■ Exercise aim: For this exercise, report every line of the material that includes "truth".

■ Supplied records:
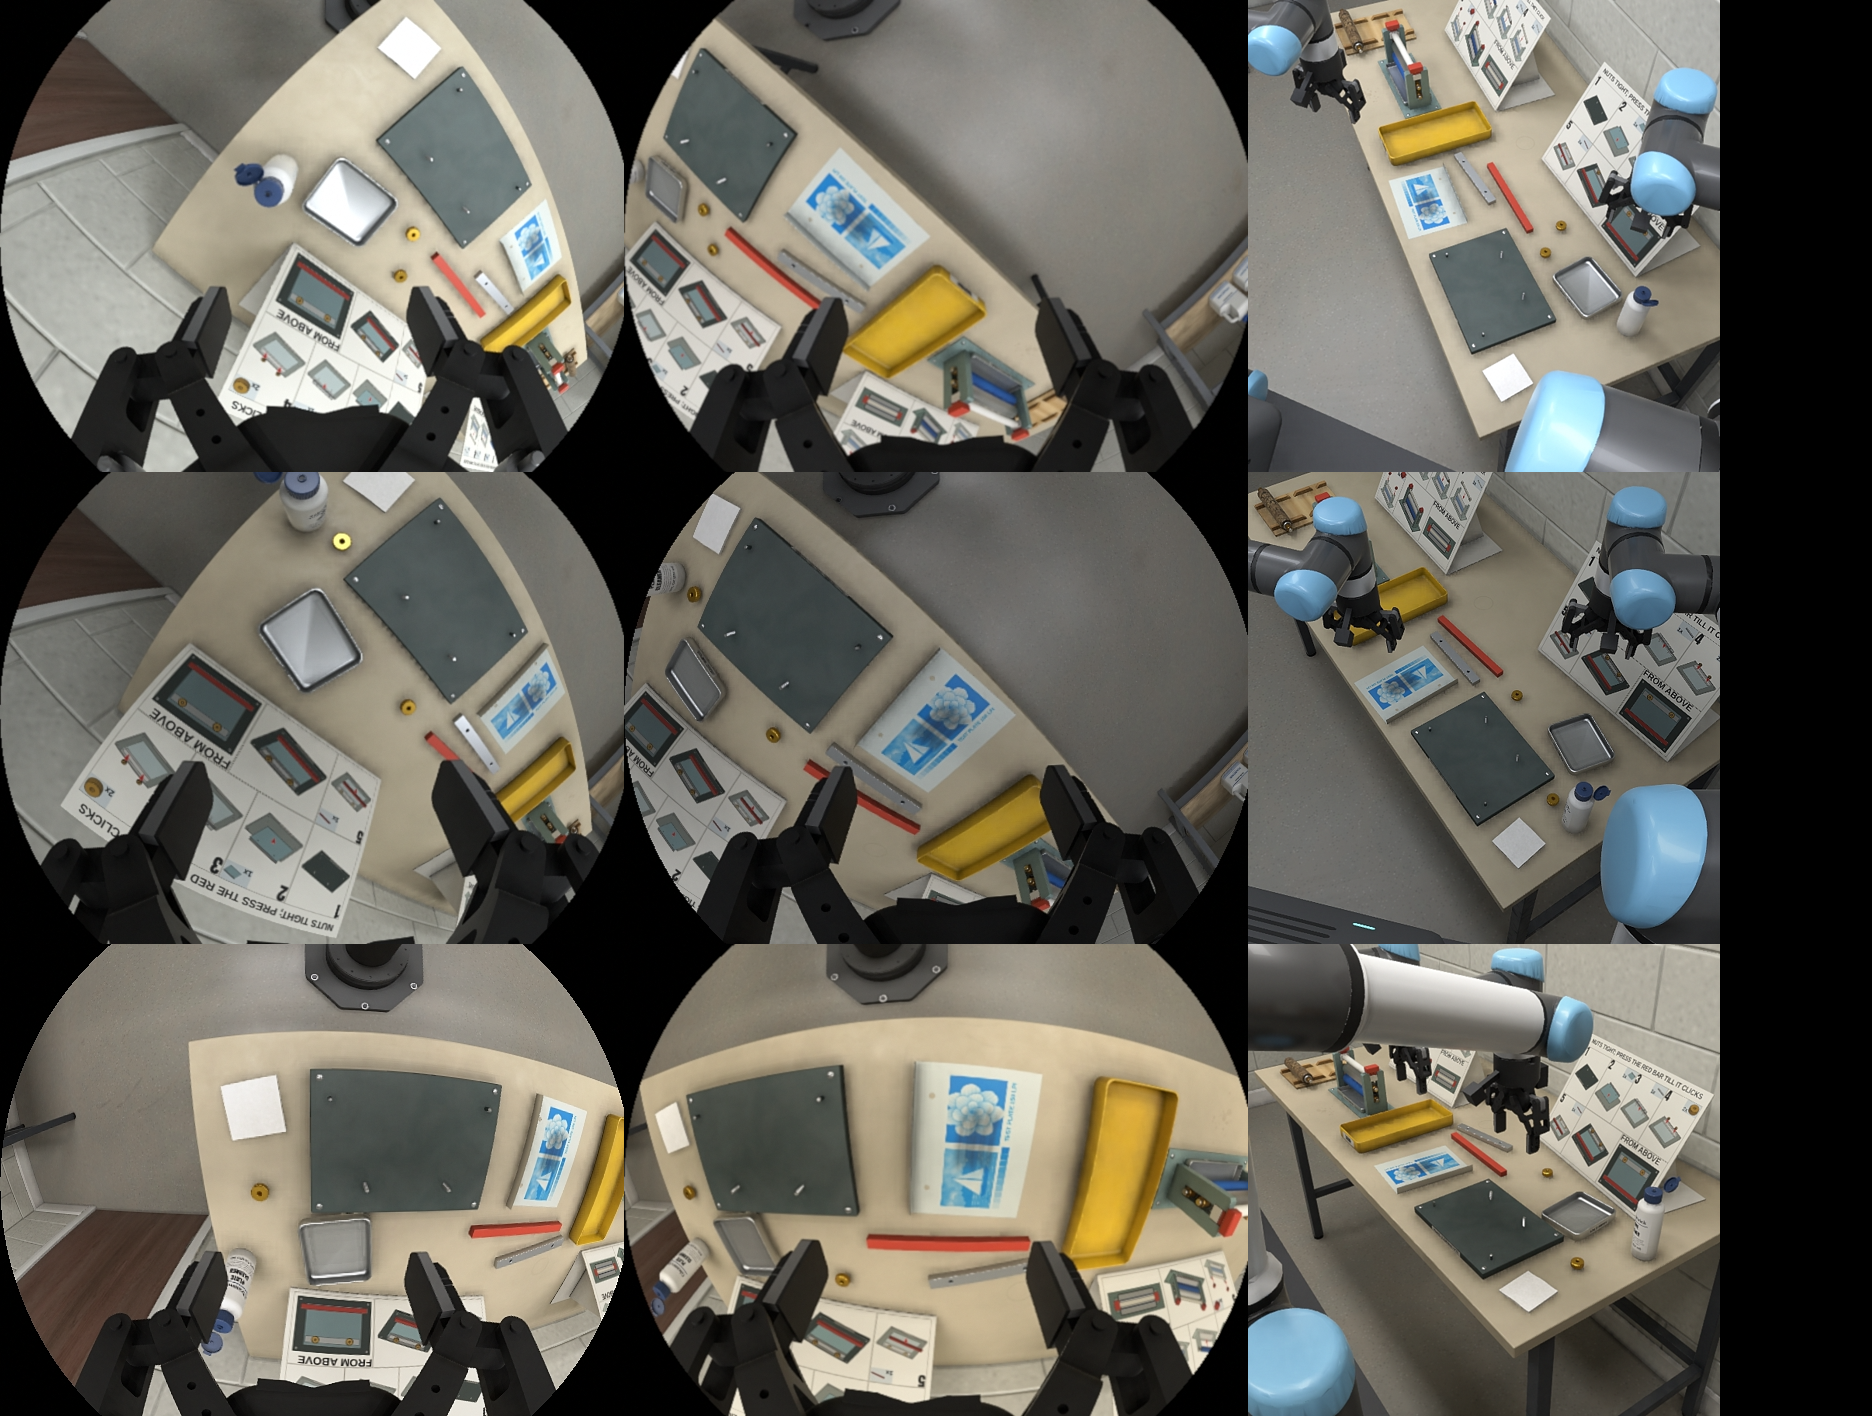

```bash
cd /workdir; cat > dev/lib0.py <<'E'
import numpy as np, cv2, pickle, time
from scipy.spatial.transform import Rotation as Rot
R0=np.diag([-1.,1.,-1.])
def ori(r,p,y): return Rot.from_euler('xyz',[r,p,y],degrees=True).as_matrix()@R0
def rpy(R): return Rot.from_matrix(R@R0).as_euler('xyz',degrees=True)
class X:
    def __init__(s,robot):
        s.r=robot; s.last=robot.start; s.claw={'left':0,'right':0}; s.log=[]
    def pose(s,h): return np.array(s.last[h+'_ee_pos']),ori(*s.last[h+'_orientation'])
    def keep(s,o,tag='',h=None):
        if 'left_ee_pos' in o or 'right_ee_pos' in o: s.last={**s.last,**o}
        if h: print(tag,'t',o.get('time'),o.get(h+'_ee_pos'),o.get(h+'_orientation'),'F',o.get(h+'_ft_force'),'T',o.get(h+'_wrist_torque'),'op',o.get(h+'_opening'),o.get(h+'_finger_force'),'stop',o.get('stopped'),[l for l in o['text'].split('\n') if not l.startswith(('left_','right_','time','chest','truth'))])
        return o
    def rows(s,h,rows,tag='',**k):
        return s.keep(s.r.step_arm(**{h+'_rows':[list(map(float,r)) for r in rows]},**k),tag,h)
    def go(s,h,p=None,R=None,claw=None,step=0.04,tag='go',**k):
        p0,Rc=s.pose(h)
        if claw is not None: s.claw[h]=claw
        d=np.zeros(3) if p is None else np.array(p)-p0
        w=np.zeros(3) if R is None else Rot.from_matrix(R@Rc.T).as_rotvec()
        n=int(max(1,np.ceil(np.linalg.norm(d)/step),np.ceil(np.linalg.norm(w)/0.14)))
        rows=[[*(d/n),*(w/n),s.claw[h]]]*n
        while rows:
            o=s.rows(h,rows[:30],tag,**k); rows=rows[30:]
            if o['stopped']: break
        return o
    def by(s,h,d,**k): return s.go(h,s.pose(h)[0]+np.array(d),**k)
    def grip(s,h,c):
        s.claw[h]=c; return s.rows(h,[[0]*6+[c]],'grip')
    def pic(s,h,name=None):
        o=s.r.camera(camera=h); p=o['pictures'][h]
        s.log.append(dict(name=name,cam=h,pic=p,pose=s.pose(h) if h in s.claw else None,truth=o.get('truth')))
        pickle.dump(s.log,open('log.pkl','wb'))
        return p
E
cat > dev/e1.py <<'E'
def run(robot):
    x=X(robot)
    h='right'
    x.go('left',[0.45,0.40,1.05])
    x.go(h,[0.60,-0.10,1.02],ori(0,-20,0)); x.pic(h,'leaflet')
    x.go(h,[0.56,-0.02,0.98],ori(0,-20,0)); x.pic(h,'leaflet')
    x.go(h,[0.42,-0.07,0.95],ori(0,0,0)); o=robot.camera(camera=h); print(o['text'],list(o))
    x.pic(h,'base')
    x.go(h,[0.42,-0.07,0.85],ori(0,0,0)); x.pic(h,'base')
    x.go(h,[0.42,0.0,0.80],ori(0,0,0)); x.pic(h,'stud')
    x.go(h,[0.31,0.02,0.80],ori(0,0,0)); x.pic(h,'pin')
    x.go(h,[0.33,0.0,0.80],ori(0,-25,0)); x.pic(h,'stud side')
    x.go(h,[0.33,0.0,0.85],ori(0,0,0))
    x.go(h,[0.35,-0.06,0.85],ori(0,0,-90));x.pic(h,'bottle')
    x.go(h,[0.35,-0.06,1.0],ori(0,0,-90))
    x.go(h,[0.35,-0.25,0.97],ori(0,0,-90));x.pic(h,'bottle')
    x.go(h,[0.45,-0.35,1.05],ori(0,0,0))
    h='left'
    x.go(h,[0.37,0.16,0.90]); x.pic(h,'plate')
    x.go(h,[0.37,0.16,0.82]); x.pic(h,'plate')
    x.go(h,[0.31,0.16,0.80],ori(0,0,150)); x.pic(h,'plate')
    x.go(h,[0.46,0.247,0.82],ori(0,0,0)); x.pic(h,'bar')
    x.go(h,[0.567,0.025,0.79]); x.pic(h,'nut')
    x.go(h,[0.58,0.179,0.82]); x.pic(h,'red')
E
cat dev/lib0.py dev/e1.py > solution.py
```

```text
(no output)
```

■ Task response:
        if h: print(tag,'t',o.get('time'),o.get(h+'_ee_pos'),o.get(h+'_orientation'),'F',o.get(h+'_ft_force'),'T',o.get(h+'_wrist_torque'),'op',o.get(h+'_opening'),o.get(h+'_finger_force'),'stop',o.get('stopped'),[l for l in o['text'].split('\n') if not l.startswith(('left_','right_','time','chest','truth'))])
        s.log.append(dict(name=name,cam=h,pic=p,pose=s.pose(h) if h in s.claw else None,truth=o.get('truth')))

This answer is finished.